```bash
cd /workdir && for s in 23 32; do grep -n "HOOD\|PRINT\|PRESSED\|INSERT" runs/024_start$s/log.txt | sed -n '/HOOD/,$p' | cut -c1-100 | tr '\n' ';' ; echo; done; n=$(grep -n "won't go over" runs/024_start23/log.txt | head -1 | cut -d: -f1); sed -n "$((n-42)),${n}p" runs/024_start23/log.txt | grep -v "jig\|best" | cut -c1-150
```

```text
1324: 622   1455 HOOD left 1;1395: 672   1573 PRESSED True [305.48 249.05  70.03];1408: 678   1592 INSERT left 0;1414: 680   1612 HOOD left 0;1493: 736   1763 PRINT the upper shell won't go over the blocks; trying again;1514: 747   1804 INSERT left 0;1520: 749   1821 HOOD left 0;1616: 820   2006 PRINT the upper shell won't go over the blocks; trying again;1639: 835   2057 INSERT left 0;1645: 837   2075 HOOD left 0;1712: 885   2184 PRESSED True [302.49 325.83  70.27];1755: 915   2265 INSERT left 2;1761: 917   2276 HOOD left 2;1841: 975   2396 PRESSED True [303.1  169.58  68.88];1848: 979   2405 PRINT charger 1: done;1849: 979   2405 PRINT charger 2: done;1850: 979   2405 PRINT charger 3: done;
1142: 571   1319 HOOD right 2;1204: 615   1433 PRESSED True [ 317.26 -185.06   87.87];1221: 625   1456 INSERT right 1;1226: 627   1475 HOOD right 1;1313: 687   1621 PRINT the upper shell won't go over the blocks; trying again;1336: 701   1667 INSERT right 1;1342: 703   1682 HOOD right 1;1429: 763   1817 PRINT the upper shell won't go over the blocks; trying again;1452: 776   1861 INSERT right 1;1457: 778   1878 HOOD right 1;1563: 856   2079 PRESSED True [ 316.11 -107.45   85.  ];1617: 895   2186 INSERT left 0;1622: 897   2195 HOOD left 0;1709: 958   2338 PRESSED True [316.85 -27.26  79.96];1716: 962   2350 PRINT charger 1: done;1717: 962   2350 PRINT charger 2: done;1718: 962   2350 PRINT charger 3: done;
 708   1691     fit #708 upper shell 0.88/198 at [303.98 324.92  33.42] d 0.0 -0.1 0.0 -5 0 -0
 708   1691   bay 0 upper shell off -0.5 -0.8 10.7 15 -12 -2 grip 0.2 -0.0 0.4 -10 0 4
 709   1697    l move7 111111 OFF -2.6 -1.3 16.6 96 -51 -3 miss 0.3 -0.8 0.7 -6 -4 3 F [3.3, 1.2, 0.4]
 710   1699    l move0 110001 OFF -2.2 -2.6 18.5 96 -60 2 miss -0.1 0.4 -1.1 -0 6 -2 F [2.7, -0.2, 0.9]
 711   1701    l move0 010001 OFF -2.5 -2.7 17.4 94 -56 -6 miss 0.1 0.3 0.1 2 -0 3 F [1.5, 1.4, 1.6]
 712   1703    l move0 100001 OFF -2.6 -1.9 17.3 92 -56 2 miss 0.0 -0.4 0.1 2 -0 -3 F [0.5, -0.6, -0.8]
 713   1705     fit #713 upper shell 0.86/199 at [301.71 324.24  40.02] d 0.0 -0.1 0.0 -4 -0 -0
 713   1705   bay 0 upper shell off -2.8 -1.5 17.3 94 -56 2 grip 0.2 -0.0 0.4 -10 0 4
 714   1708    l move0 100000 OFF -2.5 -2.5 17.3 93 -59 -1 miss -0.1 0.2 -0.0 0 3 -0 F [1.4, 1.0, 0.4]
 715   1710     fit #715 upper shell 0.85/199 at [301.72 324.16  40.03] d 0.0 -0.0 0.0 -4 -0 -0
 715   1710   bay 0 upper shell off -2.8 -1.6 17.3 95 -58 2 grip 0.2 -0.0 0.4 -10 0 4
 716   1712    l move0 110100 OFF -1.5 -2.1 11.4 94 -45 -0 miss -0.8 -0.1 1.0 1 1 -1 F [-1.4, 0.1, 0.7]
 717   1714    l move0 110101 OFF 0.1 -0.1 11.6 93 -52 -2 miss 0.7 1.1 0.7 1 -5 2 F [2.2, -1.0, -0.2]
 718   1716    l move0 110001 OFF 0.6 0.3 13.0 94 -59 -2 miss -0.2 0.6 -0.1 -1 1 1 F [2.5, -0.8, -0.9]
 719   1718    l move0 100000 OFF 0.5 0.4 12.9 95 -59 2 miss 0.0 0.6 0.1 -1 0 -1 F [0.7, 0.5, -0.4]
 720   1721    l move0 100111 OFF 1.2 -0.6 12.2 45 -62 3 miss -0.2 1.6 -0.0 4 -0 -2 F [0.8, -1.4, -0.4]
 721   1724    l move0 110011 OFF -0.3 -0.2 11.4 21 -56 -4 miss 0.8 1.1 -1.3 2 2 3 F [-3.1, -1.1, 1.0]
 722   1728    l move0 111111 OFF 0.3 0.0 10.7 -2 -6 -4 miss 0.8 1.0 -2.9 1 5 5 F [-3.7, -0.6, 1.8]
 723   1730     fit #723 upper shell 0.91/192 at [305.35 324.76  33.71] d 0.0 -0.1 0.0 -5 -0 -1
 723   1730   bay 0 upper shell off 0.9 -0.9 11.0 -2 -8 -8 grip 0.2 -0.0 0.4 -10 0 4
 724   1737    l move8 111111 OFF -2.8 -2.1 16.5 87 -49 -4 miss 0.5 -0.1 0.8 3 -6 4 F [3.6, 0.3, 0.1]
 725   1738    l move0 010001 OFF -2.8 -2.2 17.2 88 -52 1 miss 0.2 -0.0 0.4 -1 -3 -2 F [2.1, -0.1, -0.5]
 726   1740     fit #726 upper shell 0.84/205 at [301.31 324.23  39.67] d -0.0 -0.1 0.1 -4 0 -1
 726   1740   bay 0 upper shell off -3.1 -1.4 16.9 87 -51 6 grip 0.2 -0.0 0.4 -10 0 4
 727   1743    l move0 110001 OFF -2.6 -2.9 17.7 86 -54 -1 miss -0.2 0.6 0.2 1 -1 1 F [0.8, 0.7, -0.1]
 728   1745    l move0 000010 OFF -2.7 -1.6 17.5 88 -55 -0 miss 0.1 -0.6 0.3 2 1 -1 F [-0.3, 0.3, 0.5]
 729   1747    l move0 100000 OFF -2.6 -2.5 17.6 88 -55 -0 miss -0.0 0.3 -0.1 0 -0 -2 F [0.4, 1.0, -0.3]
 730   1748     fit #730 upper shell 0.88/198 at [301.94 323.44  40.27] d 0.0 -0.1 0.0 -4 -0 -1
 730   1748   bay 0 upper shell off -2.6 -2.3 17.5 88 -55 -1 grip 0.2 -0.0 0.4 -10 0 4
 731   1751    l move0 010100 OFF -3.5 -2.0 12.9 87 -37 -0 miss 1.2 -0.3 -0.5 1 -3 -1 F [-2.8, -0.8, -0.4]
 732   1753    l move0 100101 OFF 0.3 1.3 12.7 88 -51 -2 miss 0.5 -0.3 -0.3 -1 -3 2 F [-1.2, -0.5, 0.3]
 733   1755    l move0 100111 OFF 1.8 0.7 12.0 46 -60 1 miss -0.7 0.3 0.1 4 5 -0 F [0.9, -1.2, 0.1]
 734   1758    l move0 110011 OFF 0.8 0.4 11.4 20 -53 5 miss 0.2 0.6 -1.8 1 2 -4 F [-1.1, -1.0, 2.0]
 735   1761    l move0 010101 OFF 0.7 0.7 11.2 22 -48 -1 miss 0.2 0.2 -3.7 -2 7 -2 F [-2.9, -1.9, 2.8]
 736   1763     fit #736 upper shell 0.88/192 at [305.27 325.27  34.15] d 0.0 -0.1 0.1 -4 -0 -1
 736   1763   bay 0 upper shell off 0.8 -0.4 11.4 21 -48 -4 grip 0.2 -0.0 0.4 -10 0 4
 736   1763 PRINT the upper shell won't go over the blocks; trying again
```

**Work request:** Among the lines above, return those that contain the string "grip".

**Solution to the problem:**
 708   1691   bay 0 upper shell off -0.5 -0.8 10.7 15 -12 -2 grip 0.2 -0.0 0.4 -10 0 4
 713   1705   bay 0 upper shell off -2.8 -1.5 17.3 94 -56 2 grip 0.2 -0.0 0.4 -10 0 4
 715   1710   bay 0 upper shell off -2.8 -1.6 17.3 95 -58 2 grip 0.2 -0.0 0.4 -10 0 4
 723   1730   bay 0 upper shell off 0.9 -0.9 11.0 -2 -8 -8 grip 0.2 -0.0 0.4 -10 0 4
 726   1740   bay 0 upper shell off -3.1 -1.4 16.9 87 -51 6 grip 0.2 -0.0 0.4 -10 0 4
 730   1748   bay 0 upper shell off -2.6 -2.3 17.5 88 -55 -1 grip 0.2 -0.0 0.4 -10 0 4
 736   1763   bay 0 upper shell off 0.8 -0.4 11.4 21 -48 -4 grip 0.2 -0.0 0.4 -10 0 4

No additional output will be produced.